Elle est habillée avec un pantalon blanc ajusté et une chemise céleste d’un seul ton qui éclaire son visage brun. Je perçois que ses yeux ronds et marrons, pétillants et transparents, m’invitent à lâcher prise, à laisser de côté mes rêveries et à être moi-même. Elle se contorsionne habilement et parfois tourne sur elle-même, avec naturalité. Sa spontanéité me bouleverse, moi qui pensais à faire le héros que sait jouer devant les filles. Je suis devant une beauté inattendue.

J’ose lui donner la main pour improviser une chorégraphie. Je suis hors de moi, je vais l’impressionner et je mets tous les moyens pour réussir. Mais, après un tour, je ne sais pas comment continuer et je répète deux ou trois fois le même mouvement. Elle prend maintenant l’initiative de faire trois pas à gauche, de taper dans les mains, de revenir au centre et de repartir vers la droite. Je l’accompagne avec complicité.

Le DJ prépare une nouvelle chanson, la piste de danse commence à se remplir et l’ambiance est devenue très festive. J’en profite pour lui demander son prénom. Elle ajuste ses cheveux frisés avec ses mains et je me rapproche d’elle pour bien entendre. Très proche d’elle, je sens que son parfum exhale une fragrance florale et légère. Cet arôme agréable s’harmonise parfaitement avec son style de jeune fille mûre et émancipée.

J’entends « Yolanda », un prénom peu commun, et son sourire me transporte au cinquième ciel. Je reste muet, l’air stupid, hypnotisé sous ses yeux. Elle me fait signe de continuer à danser. On entend You're The One That I Want et sur la piste, tout le monde bouge enchanté.

Je commence à suer et je l’invite à boire une boisson fraîche, ce qu’elle accepte volontiers. Elle me parle de sa musique préférée et qu’elle adore danser. Elle est dans un lycée privé, très connu, du centre-ville où elle y va avec son petit frère.

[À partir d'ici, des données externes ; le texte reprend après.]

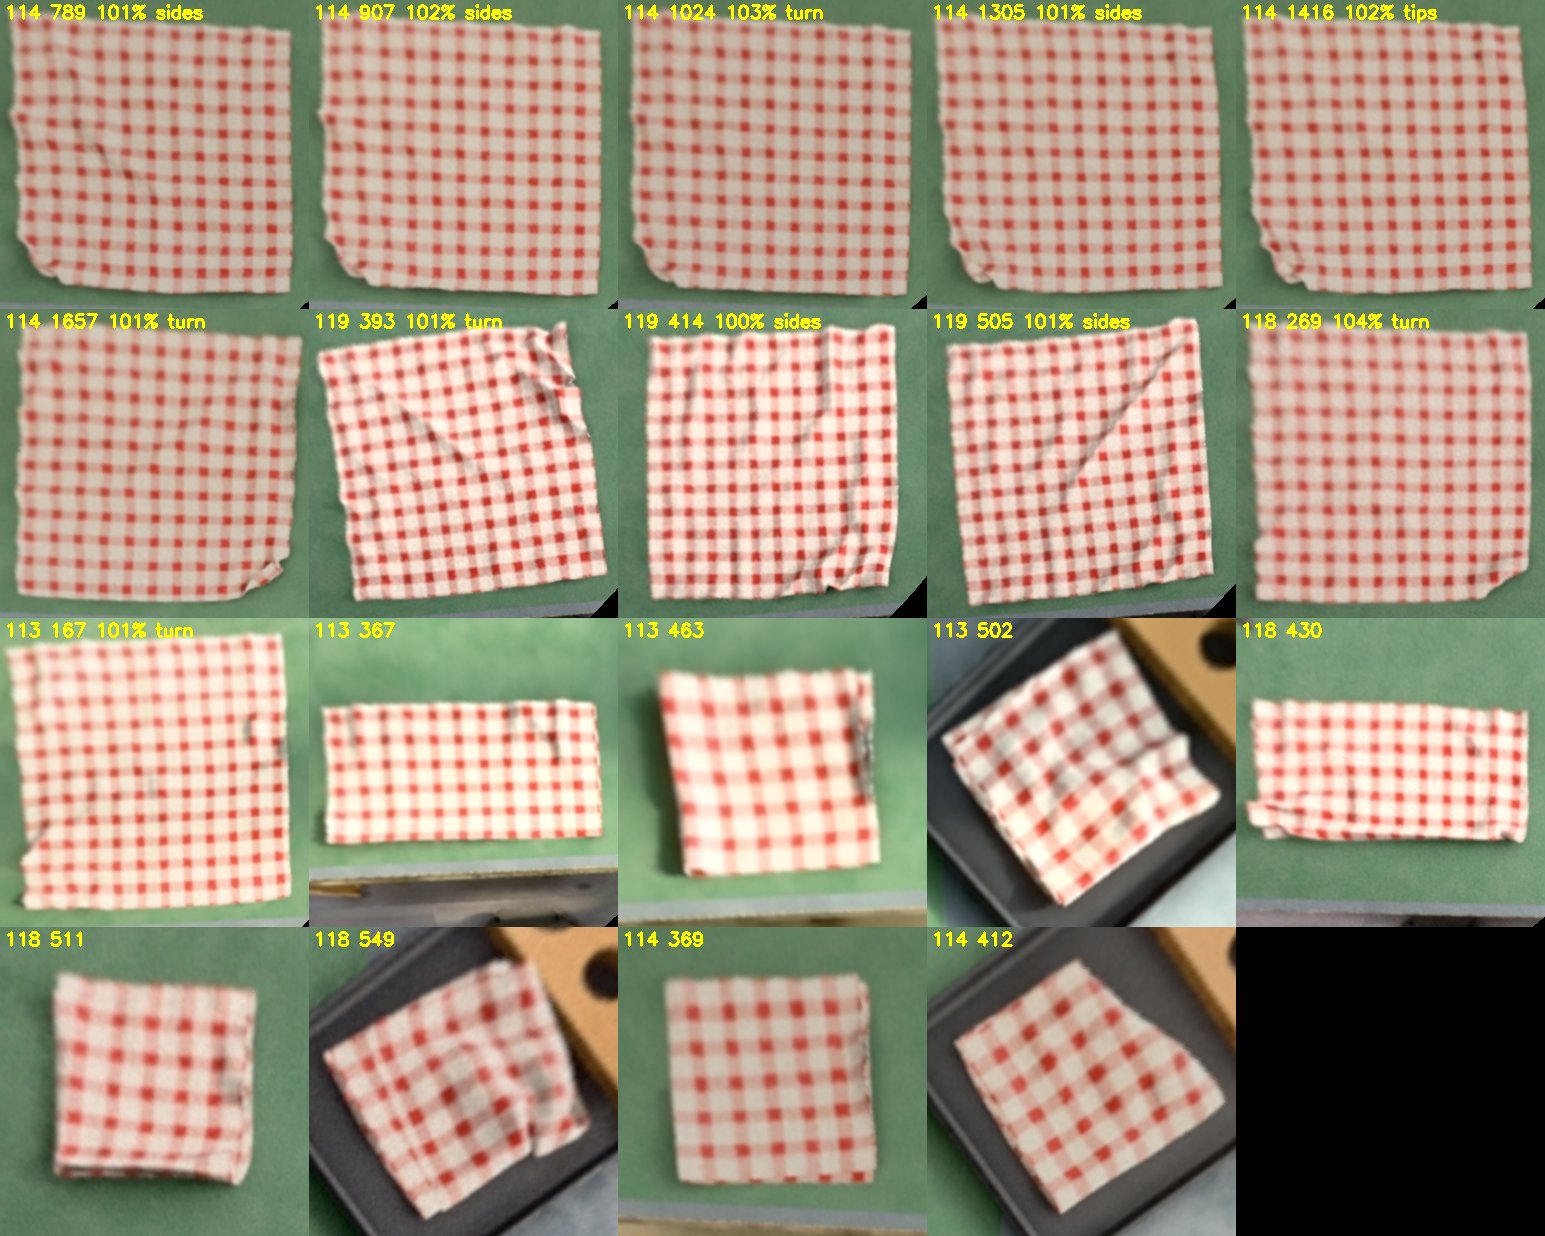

Son père est agent de commerce et sa maman est femme au foyer, cependant elle fait beaucoup d’autres choses comme aider les enfants défavorisés qui ont des difficultés scolaires. Elle s’entend très bien avec sa maman. Elle voudrait étudier médecine pour devenir pédiatre et travailler pour l’épanouissement des enfants décrocheurs. Pour l’instant elle participe dans une association artistique et anime un atelier de théâtre dans un quartier défavorisé.

Écrasé par sa personnalité, j’essaye d’être à sa hauteur. Je lui réponds que je suis sportif, je joue le football et j’adore ça. Je connais tous les prénoms des joueurs de foot de chaque équipe. À l’école, mes résultats sont moyens, mais corrects et je m’amuse bien avec mes amis. En dehors du foot, rien ne m’intéresse vraiment.

Je crois que ma présentation l’a impressionnée parce qu’elle me demande si nous pouvons continuer notre conversation un autre jour.

Je ne me suis jamais senti un beau garçon, malgré mon corps athlétique, mes yeux verts, mes cheveux châtain clair et une tête de James Dean. Par contre, j’adore les belles filles, mais je ne sais comment établir une conversation avec elles. Avec Yolanda, c’était facile. Malgré sa taille, son nez crochu, sa verrue sur le visage, sa tête ronde et ses grandes oreilles, elle rayonne autour d’elle et je me sens déstabilisé. Honnêtement, elle ne représente pas la beauté que je souhaitais pour moi, mais elle a tout pour que je m’abandonne à ses pieds.